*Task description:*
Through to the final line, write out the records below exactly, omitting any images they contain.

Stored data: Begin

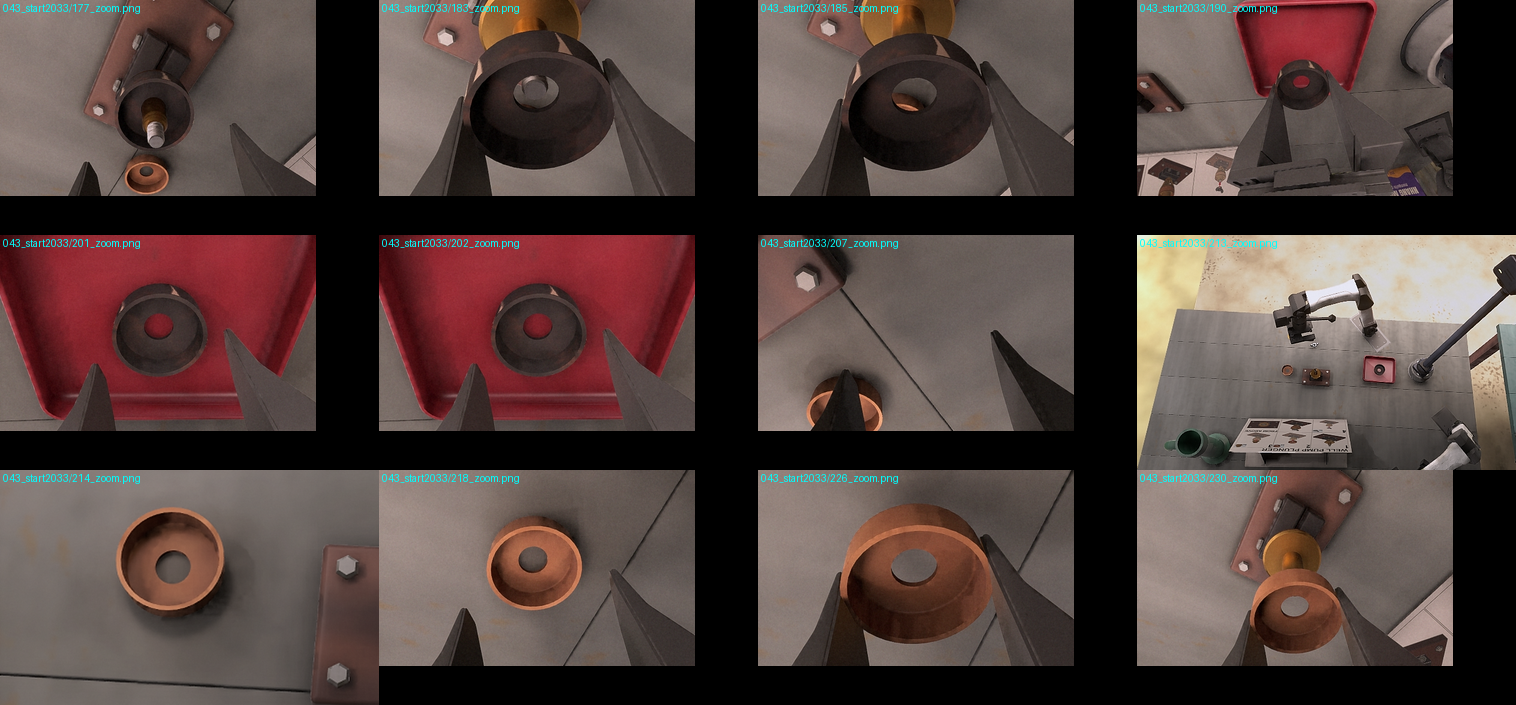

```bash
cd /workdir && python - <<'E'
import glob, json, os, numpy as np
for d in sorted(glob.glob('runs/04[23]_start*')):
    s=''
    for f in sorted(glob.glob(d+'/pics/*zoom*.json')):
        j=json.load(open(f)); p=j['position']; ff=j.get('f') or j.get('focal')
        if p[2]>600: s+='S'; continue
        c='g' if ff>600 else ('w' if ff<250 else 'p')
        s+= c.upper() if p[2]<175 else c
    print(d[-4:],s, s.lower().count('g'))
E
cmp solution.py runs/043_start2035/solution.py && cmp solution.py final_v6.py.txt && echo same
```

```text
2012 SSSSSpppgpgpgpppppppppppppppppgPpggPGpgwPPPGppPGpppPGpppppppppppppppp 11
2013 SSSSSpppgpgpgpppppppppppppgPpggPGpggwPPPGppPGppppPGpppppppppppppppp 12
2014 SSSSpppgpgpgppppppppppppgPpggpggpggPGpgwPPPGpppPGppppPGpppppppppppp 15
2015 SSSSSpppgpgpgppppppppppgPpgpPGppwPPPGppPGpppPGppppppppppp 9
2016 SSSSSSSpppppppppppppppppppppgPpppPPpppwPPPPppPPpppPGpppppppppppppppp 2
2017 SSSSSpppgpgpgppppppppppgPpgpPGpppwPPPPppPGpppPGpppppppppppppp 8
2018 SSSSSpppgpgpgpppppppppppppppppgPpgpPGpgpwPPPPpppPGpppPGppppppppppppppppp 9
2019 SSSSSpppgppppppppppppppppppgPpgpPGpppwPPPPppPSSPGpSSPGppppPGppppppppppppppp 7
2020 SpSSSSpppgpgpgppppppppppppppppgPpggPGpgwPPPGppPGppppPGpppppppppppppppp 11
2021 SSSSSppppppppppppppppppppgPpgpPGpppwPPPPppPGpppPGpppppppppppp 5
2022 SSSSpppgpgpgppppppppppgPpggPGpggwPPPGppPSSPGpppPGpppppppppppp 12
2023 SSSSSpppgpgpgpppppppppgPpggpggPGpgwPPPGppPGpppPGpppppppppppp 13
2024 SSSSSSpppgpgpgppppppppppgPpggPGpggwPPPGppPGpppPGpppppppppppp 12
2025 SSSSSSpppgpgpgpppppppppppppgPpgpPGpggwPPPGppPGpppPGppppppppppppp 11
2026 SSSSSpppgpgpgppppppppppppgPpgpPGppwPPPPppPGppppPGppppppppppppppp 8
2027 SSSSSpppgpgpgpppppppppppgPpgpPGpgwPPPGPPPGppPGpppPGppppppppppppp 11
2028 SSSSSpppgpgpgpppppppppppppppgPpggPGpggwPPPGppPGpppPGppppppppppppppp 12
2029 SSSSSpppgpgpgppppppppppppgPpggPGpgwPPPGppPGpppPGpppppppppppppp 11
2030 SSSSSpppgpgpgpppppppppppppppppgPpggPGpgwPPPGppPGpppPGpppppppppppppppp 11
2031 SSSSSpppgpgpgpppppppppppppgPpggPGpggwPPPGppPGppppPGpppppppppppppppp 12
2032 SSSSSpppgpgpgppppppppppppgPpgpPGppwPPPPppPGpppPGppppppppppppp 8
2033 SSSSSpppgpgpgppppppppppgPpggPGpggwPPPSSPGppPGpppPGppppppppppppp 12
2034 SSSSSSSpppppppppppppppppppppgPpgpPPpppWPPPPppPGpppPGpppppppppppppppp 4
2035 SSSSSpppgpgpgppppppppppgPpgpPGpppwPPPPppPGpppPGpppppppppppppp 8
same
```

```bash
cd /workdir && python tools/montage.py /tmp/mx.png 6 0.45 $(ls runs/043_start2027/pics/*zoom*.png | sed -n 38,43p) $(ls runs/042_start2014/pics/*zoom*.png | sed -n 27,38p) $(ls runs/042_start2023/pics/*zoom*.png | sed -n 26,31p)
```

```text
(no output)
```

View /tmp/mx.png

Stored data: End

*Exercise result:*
```bash
cd /workdir && python - <<'E'
import glob, json, os, numpy as np
for d in sorted(glob.glob('runs/04[23]_start*')):
    s=''
    for f in sorted(glob.glob(d+'/pics/*zoom*.json')):
        j=json.load(open(f)); p=j['position']; ff=j.get('f') or j.get('focal')
        if p[2]>600: s+='S'; continue
        c='g' if ff>600 else ('w' if ff<250 else 'p')
        s+= c.upper() if p[2]<175 else c
    print(d[-4:],s, s.lower().count('g'))
E
cmp solution.py runs/043_start2035/solution.py && cmp solution.py final_v6.py.txt && echo same
```

```text
2012 SSSSSpppgpgpgpppppppppppppppppgPpggPGpgwPPPGppPGpppPGpppppppppppppppp 11
2013 SSSSSpppgpgpgpppppppppppppgPpggPGpggwPPPGppPGppppPGpppppppppppppppp 12
2014 SSSSpppgpgpgppppppppppppgPpggpggpggPGpgwPPPGpppPGppppPGpppppppppppp 15
2015 SSSSSpppgpgpgppppppppppgPpgpPGppwPPPGppPGpppPGppppppppppp 9
2016 SSSSSSSpppppppppppppppppppppgPpppPPpppwPPPPppPPpppPGpppppppppppppppp 2
2017 SSSSSpppgpgpgppppppppppgPpgpPGpppwPPPPppPGpppPGpppppppppppppp 8
2018 SSSSSpppgpgpgpppppppppppppppppgPpgpPGpgpwPPPPpppPGpppPGppppppppppppppppp 9
2019 SSSSSpppgppppppppppppppppppgPpgpPGpppwPPPPppPSSPGpSSPGppppPGppppppppppppppp 7
2020 SpSSSSpppgpgpgppppppppppppppppgPpggPGpgwPPPGppPGppppPGpppppppppppppppp 11
2021 SSSSSppppppppppppppppppppgPpgpPGpppwPPPPppPGpppPGpppppppppppp 5
2022 SSSSpppgpgpgppppppppppgPpggPGpggwPPPGppPSSPGpppPGpppppppppppp 12
2023 SSSSSpppgpgpgpppppppppgPpggpggPGpgwPPPGppPGpppPGpppppppppppp 13
2024 SSSSSSpppgpgpgppppppppppgPpggPGpggwPPPGppPGpppPGpppppppppppp 12
2025 SSSSSSpppgpgpgpppppppppppppgPpgpPGpggwPPPGppPGpppPGppppppppppppp 11
2026 SSSSSpppgpgpgppppppppppppgPpgpPGppwPPPPppPGppppPGppppppppppppppp 8
2027 SSSSSpppgpgpgpppppppppppgPpgpPGpgwPPPGPPPGppPGpppPGppppppppppppp 11
2028 SSSSSpppgpgpgpppppppppppppppgPpggPGpggwPPPGppPGpppPGppppppppppppppp 12
2029 SSSSSpppgpgpgppppppppppppgPpggPGpgwPPPGppPGpppPGpppppppppppppp 11
2030 SSSSSpppgpgpgpppppppppppppppppgPpggPGpgwPPPGppPGpppPGpppppppppppppppp 11
2031 SSSSSpppgpgpgpppppppppppppgPpggPGpggwPPPGppPGppppPGpppppppppppppppp 12
2032 SSSSSpppgpgpgppppppppppppgPpgpPGppwPPPPppPGpppPGppppppppppppp 8
2033 SSSSSpppgpgpgppppppppppgPpggPGpggwPPPSSPGppPGpppPGppppppppppppp 12
2034 SSSSSSSpppppppppppppppppppppgPpgpPPpppWPPPPppPGpppPGpppppppppppppppp 4
2035 SSSSSpppgpgpgppppppppppgPpgpPGpppwPPPPppPGpppPGpppppppppppppp 8
same
```

```bash
cd /workdir && python tools/montage.py /tmp/mx.png 6 0.45 $(ls runs/043_start2027/pics/*zoom*.png | sed -n 38,43p) $(ls runs/042_start2014/pics/*zoom*.png | sed -n 27,38p) $(ls runs/042_start2023/pics/*zoom*.png | sed -n 26,31p)
```

```text
(no output)
```

View /tmp/mx.png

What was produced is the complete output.